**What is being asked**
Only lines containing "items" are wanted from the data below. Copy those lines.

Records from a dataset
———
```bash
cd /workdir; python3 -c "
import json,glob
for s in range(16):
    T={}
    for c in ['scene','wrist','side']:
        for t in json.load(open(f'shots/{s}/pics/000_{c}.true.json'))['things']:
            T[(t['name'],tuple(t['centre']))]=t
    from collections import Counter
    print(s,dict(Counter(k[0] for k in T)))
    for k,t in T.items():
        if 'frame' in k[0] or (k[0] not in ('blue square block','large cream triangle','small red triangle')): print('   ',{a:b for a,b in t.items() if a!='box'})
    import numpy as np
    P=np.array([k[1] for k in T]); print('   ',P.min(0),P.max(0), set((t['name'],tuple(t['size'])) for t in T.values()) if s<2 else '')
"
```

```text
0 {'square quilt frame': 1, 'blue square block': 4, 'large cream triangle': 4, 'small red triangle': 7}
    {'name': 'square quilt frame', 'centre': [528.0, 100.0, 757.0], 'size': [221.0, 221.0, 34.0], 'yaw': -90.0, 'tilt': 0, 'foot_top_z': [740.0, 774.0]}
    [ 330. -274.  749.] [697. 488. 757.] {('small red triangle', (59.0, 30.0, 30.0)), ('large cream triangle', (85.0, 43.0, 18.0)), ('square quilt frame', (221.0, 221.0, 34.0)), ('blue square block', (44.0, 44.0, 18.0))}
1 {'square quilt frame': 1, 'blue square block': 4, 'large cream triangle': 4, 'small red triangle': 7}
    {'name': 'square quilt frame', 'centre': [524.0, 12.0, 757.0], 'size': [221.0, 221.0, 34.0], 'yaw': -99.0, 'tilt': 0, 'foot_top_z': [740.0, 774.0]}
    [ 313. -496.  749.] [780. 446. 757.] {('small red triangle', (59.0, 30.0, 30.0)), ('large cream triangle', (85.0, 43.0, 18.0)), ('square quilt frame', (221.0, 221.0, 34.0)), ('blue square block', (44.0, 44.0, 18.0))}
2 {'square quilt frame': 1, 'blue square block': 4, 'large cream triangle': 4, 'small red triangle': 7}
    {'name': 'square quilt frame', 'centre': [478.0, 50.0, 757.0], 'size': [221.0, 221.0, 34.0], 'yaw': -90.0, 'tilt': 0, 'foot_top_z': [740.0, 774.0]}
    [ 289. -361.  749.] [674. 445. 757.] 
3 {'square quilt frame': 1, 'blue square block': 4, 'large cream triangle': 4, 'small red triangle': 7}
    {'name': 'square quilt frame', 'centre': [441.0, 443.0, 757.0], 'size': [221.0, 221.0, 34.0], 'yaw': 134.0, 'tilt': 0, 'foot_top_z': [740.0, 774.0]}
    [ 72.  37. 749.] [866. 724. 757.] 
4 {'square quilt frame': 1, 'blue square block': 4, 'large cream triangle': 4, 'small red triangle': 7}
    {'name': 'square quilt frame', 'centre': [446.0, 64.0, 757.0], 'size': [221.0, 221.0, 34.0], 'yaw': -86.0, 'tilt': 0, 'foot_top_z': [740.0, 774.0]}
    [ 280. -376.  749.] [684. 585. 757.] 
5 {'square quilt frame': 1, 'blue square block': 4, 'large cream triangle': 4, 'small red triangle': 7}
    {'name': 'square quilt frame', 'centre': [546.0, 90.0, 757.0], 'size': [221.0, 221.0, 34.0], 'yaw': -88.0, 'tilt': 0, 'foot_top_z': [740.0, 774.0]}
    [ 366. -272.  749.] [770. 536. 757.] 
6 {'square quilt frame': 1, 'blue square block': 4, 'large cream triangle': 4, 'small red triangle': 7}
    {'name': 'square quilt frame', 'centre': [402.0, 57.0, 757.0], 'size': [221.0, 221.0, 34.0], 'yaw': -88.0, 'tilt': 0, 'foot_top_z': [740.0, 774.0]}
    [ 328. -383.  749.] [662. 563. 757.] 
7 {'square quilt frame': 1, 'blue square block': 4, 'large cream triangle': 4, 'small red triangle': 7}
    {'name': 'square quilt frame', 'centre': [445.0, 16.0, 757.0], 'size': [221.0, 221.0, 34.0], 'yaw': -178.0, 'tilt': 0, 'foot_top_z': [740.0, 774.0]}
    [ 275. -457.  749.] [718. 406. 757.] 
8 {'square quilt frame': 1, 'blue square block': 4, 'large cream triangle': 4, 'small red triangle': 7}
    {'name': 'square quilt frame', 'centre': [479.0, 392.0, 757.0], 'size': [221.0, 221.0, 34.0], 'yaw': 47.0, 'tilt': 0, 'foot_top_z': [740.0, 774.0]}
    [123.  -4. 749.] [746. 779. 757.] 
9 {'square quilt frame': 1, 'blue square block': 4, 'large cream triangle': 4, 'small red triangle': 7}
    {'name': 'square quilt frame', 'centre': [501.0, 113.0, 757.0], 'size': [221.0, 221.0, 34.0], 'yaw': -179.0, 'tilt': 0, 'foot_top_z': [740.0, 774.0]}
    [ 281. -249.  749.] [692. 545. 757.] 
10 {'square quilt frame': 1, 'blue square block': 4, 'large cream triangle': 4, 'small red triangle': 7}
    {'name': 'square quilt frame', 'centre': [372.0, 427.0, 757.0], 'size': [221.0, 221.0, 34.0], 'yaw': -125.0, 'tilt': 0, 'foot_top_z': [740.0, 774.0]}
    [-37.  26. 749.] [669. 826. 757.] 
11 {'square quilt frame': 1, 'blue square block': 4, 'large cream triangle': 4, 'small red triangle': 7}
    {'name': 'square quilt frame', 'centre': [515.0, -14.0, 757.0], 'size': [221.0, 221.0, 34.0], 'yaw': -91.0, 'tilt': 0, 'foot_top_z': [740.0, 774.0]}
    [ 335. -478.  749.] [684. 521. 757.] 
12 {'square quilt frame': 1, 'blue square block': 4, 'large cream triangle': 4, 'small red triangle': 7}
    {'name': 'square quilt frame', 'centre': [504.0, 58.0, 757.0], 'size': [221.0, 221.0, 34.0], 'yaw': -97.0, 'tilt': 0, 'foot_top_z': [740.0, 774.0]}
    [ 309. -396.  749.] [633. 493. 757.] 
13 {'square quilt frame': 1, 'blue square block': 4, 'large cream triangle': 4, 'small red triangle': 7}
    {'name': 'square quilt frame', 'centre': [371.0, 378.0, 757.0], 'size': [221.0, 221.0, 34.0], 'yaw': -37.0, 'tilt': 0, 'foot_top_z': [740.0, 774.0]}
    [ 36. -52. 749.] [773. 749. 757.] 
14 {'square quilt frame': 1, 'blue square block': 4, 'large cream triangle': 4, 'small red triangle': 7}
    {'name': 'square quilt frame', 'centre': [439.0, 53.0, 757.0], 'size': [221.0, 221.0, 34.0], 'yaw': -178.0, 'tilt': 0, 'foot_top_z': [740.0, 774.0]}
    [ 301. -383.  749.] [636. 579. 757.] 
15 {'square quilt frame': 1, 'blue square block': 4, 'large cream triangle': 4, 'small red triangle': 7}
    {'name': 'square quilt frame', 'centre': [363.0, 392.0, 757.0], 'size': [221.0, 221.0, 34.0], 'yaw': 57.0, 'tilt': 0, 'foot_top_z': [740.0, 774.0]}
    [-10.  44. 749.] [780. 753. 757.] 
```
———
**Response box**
    for k,t in T.items():
        if 'frame' in k[0] or (k[0] not in ('blue square block','large cream triangle','small red triangle')): print('   ',{a:b for a,b in t.items() if a!='box'})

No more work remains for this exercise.